La Derrota Estratégica de Trump: La Guerra Contra Irán Se Vuelve En Su Contra
Derrota de Trump: Guerra con Irán se vuelve contra él

La Derrota Estratégica de Trump: La Guerra Contra Irán Se Vuelve En Su Contra

Tras lo que consideró una exitosa operación para secuestrar al presidente Nicolás Maduro en Venezuela a principios de 2026 e imponer un gobierno alineado con Estados Unidos, Donald Trump se dejó arrastrar por los intereses de Israel en Medio Oriente. El pasado 28 de febrero, lanzó la operación militar Furia Épica contra Irán, con el objetivo de decapitar la cúpula político-militar de ese país y forzar un cambio de régimen.

Expectativas Versus Realidad

Aunque no hubo un pretexto explícito para el ataque, la administración Trump esperaba que la contundencia de los bombardeos le diera una rápida victoria. Esto, a su vez, se traduciría en un aumento de la popularidad del presidente y en mejores perspectivas electorales para el Partido Republicano de cara a las elecciones de noviembre. Sin embargo, la realidad ha sido muy diferente.

Por un lado, no hubo cambio de régimen en Irán. En su lugar, se afianzó la continuidad del liderazgo con el nombramiento de Mojtaba, hijo de Alí Jamenei. Aunque existen corrientes disidentes dentro del país, el ataque israelí-estadounidense despertó un fuerte sentimiento nacionalista y movilizaciones de apoyo a la nueva cúpula gobernante.

Respuesta Militar y Crisis Regional

Las fuerzas armadas de Irán han respondido con un despliegue militar de mayor envergadura de lo esperado, implicando a diversos países de la región y transformando el conflicto en una guerra regional. Hasta la fecha, Irán ha llevado a cabo al menos 45 ofensivas con misiles y drones sobre Israel y en países como Líbano, Chipre, Jordania, Irak, Kuwait, Arabia Saudita, Bahréin, Qatar, Emiratos Árabes Unidos y Omán.
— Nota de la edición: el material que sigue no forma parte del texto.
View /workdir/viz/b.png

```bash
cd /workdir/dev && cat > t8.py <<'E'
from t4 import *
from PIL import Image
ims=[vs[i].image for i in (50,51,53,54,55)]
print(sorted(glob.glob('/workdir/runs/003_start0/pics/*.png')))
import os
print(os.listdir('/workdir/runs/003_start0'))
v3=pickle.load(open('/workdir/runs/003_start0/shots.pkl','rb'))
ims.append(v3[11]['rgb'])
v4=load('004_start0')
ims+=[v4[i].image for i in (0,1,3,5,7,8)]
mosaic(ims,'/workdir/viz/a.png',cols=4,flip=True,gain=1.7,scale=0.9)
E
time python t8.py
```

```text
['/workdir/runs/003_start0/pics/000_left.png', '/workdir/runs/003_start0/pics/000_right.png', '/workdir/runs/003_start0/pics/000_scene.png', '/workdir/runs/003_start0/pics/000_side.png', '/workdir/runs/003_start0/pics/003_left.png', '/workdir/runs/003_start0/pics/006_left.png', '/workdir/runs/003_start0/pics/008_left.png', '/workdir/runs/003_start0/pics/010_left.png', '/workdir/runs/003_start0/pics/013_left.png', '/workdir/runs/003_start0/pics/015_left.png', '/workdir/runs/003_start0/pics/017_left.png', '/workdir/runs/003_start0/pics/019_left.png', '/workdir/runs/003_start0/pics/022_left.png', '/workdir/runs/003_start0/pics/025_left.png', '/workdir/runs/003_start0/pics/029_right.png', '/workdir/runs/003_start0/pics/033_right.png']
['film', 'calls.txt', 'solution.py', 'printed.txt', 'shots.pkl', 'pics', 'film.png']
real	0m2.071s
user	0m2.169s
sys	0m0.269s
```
Además, Irán cumplió su amenaza de cerrar el estrecho de Ormuz, causando la mayor afectación a la distribución de petróleo de toda la historia, según la Agencia Internacional de Energía (AIE). Esta crisis es incluso más grave que la de 1973-1974, cuando la OPEP decretó un embargo petrolero a los países capitalistas de Occidente.

Consecuencias Económicas y Políticas

La falta de crudo ha obligado a la AIE a liberar 400 millones de barriles de petróleo de su reserva estratégica, en un intento por estabilizar los precios y abastecer al sistema mundial de producción capitalista. Esto ha tenido repercusiones económicas directas para Estados Unidos, la Unión Europea y otros países asiáticos dependientes del petróleo.

En el ámbito político, una encuesta de Quinnipiac, publicada por el Los Ángeles Times, revela que el 53% de los estadounidenses se opone a la acción militar contra Irán. La mayoría expresa preocupación por el aumento de los precios de la gasolina. Como resultado, solo el 40.7% aprueba la gestión de Trump, mientras que el 54.9% la desaprueba.

Riesgos Crecientes y Perspectivas Futuras

A lo largo de 14 días desde el inicio de los ataques, Trump ha declarado la victoria contundente de Estados Unidos, pero la respuesta militar de Irán lo contradice. Todo indica que el conflicto podría extenderse sin una victoria clara para Washington. Con el tiempo, aumentan los riesgos de más bajas de soldados estadounidenses, como la muerte confirmada de seis militares en un accidente aéreo en Irak.

En resumen, Trump está perdiendo esta guerra que pensó ganaría rápidamente, y parece encaminarse hacia un conflicto de mayor envergadura donde Estados Unidos tiene cada vez más qué perder. Más allá del resultado militar, este ataque plantea cuestiones éticas sobre el derecho de Estados Unidos a intervenir en otros países sin justificación, solo por su poderío militar.

Estados Unidos puede tener el ejército más poderoso del mundo, pero ha perdido la brújula moral como referente democrático y defensor de los derechos humanos. Es un país controlado por una camarilla que busca imponer su dominio por la fuerza, y no debemos permitirlo.